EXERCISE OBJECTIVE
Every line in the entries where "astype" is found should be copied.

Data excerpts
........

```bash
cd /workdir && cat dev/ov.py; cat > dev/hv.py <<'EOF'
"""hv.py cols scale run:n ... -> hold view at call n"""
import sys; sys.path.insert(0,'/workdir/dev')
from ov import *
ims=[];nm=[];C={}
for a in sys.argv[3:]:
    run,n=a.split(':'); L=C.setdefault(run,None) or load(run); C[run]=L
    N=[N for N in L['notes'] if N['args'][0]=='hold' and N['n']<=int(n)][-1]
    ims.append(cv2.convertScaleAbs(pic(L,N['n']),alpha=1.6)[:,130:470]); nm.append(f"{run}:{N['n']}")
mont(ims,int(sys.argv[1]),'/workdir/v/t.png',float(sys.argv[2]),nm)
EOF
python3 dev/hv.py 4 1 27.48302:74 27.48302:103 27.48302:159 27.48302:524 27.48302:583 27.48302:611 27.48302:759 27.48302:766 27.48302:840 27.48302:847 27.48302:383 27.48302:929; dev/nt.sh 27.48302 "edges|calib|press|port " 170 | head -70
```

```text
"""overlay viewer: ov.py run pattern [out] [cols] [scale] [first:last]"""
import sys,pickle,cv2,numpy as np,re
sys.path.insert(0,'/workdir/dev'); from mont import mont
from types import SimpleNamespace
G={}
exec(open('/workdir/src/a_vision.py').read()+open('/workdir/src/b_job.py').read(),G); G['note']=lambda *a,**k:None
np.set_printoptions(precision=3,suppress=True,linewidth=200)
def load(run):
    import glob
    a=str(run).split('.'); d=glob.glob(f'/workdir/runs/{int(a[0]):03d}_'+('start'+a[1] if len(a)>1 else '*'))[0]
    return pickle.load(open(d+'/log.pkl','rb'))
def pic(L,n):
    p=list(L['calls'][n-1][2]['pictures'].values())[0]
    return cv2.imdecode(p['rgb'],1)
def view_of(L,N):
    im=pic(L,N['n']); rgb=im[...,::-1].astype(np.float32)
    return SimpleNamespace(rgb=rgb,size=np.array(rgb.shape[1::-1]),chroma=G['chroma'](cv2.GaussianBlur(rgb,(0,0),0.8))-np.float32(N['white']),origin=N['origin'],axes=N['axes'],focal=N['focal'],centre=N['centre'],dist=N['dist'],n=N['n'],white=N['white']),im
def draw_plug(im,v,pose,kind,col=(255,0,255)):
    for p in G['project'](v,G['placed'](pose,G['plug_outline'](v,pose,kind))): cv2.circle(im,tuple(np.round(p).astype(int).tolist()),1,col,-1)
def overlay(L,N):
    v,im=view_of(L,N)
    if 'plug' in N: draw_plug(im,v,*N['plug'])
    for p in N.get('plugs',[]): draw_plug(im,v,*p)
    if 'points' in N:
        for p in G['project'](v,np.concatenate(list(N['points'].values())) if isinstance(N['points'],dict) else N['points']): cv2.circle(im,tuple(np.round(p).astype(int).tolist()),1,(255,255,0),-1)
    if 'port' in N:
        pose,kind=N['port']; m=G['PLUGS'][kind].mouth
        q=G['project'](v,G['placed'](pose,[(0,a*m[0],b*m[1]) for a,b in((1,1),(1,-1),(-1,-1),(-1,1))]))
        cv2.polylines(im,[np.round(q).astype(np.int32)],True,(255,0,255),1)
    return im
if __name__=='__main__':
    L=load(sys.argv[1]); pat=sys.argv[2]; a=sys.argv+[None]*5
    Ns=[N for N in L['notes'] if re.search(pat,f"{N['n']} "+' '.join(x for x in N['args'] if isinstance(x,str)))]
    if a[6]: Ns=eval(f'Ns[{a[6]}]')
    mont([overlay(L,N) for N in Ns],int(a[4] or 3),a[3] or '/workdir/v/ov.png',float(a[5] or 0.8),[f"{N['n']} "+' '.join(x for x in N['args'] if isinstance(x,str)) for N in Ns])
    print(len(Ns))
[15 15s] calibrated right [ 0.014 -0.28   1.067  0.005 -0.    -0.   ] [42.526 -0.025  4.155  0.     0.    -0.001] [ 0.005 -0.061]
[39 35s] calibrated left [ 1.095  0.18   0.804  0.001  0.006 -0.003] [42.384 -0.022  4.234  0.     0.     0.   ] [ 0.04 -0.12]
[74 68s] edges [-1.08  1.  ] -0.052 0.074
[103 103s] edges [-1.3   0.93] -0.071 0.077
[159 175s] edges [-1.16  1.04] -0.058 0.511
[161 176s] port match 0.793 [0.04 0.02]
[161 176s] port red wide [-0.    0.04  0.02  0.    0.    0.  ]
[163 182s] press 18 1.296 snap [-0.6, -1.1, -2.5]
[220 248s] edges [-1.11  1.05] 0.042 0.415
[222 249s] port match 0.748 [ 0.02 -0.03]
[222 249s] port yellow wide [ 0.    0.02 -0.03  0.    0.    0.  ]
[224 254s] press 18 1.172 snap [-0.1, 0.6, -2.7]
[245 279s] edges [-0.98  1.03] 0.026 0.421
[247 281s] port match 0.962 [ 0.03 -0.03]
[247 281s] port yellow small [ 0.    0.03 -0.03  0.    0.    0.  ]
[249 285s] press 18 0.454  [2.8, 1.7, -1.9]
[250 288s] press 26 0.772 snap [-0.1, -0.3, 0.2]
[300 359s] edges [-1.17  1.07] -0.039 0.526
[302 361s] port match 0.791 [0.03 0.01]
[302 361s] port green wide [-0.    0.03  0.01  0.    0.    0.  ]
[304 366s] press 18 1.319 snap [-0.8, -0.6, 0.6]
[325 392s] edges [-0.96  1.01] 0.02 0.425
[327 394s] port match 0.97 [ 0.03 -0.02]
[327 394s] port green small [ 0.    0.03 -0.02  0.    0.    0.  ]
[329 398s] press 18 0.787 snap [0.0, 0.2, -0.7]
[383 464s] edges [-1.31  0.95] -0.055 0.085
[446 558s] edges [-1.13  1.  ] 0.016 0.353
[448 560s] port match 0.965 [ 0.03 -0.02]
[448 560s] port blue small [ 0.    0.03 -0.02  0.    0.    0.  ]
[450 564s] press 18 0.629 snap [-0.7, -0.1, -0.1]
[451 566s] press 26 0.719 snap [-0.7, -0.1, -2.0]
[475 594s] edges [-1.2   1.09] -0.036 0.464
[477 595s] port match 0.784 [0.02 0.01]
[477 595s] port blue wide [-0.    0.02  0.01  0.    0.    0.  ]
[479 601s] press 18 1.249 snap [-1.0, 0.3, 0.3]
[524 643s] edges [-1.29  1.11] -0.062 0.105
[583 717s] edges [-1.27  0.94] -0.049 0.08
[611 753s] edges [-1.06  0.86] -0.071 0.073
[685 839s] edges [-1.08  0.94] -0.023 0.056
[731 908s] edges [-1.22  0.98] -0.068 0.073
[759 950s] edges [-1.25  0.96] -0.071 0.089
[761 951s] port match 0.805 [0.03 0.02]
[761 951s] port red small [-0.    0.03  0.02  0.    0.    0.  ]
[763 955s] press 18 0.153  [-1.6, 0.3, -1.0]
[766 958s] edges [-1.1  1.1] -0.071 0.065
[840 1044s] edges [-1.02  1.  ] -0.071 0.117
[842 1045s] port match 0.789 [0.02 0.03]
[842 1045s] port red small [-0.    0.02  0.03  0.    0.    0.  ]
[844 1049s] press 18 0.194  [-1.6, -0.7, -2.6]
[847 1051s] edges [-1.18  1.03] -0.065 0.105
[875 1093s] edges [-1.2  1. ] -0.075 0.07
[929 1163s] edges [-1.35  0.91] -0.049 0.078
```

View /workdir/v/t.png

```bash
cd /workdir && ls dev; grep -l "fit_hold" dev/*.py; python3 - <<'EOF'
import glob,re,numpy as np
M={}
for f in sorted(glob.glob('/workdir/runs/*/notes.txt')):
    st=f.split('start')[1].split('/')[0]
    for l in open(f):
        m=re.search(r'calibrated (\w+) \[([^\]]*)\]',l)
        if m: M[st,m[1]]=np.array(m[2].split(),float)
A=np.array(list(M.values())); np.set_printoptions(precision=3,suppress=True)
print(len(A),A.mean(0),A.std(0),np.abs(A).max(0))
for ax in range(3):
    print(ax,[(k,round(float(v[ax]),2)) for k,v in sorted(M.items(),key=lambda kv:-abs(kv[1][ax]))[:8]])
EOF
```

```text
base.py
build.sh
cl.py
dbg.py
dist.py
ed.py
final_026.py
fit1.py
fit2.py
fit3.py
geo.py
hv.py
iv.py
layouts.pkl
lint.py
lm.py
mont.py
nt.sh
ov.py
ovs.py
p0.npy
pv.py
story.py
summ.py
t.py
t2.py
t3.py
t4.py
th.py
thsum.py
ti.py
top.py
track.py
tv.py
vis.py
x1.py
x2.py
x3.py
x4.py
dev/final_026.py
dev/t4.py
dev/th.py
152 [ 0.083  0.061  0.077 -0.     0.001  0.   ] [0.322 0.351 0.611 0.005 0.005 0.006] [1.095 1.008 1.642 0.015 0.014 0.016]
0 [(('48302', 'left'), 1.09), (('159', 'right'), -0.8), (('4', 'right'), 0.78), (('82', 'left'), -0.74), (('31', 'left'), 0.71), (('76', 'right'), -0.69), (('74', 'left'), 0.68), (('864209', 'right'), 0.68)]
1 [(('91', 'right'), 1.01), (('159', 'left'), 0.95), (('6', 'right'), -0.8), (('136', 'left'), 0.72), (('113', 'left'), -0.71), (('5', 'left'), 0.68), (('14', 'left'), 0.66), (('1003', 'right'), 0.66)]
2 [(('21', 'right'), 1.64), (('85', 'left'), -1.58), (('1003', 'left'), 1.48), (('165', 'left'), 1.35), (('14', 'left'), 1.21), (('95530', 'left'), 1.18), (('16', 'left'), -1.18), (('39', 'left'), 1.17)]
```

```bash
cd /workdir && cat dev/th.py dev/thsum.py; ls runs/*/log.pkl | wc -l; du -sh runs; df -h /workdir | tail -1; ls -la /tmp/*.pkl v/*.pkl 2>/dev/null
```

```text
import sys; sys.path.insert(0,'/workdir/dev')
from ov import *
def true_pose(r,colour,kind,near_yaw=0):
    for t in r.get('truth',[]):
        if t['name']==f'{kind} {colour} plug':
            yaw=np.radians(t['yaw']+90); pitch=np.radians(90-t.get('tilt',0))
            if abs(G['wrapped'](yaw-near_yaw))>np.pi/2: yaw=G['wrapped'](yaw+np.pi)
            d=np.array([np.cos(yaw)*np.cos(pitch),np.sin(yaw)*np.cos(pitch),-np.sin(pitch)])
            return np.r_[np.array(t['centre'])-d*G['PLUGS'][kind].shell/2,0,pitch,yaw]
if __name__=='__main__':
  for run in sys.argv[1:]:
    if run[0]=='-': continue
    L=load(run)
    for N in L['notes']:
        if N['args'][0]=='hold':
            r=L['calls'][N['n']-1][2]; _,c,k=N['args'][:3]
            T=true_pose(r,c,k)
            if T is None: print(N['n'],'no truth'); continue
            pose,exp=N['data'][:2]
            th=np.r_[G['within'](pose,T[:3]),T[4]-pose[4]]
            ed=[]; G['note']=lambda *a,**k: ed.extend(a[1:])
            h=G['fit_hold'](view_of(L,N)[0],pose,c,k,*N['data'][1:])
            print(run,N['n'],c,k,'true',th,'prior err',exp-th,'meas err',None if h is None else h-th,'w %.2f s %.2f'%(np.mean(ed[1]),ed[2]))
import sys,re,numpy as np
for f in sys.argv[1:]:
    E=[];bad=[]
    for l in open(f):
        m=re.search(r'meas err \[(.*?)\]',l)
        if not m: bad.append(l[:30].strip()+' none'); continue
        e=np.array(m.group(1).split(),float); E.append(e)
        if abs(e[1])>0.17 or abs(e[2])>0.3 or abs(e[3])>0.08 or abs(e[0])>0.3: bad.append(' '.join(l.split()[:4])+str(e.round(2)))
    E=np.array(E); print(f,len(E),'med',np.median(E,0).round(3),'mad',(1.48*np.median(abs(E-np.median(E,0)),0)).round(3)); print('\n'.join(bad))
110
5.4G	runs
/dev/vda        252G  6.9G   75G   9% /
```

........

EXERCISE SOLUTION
    im=pic(L,N['n']); rgb=im[...,::-1].astype(np.float32)
    for p in G['project'](v,G['placed'](pose,G['plug_outline'](v,pose,kind))): cv2.circle(im,tuple(np.round(p).astype(int).tolist()),1,col,-1)
        for p in G['project'](v,np.concatenate(list(N['points'].values())) if isinstance(N['points'],dict) else N['points']): cv2.circle(im,tuple(np.round(p).astype(int).tolist()),1,(255,255,0),-1)
        cv2.polylines(im,[np.round(q).astype(np.int32)],True,(255,0,255),1)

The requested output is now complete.